The notion of a legal hierarchy has gone through many enduring transformations. Among others are those that were introduced by Christianity, particularly by the influential doctrines of Augustine of Hippo (354–430) and Thomas Aquinas (1225–1274). Both do not interpret the lex aeterna as a cosmic principle but rather as the expression of God (there still are disagreements as to whether this must be interpreted as divine reason or divine will). Mutatis mutandis, the concept of a hierarchy, can also be found in modern legal systems. Examples include the precedence of international law over national law, the special status of human rights in democratic states, or the enhancement of the constitution (e.g., by the Supreme Court in the famous decision Maryury v. Madison, 1803) to the “supreme law of the land.”
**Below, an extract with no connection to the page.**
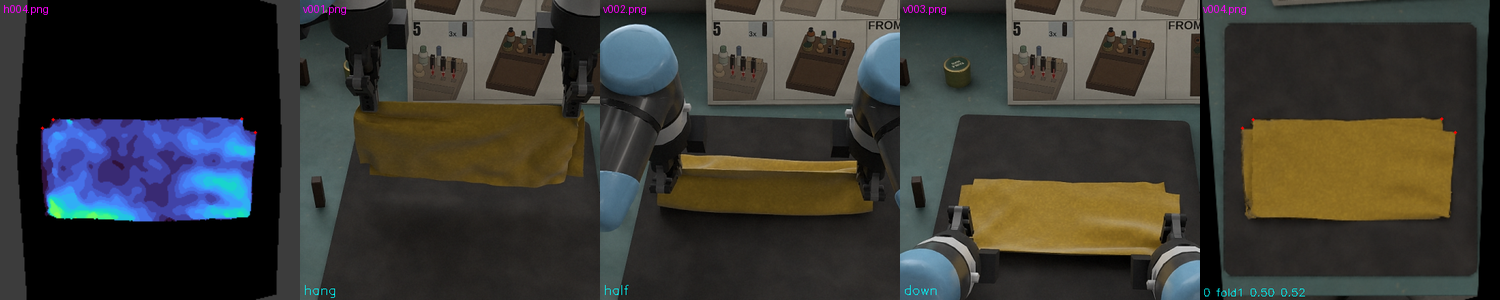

Modern legal theory has seen many attempts to describe law as a coherent system of norms. The most notable representatives include, among others, John Austin, H. L. A. Hart, Ronald Dworkin, and Hans Kelsen or, more recently, Robert Alexy and Joseph Raz. Within the transatlantic discourse, the theory of Kelsen (1881–1973) has proved particularly influential. The center to his analytical reconstruction of an objective legal system is a norm pyramid: An individual legal norm derives its validity from a higher norm and itself validates a lower-ranking norm. To solve the problem of an infinite regress, Kelsen introduced the so-called hypothetical basic norm. This norm serves as a transcendentallogical condition for the coherence of a legal system. A norm is part of a legal order only when it can be deduced from the basic norm.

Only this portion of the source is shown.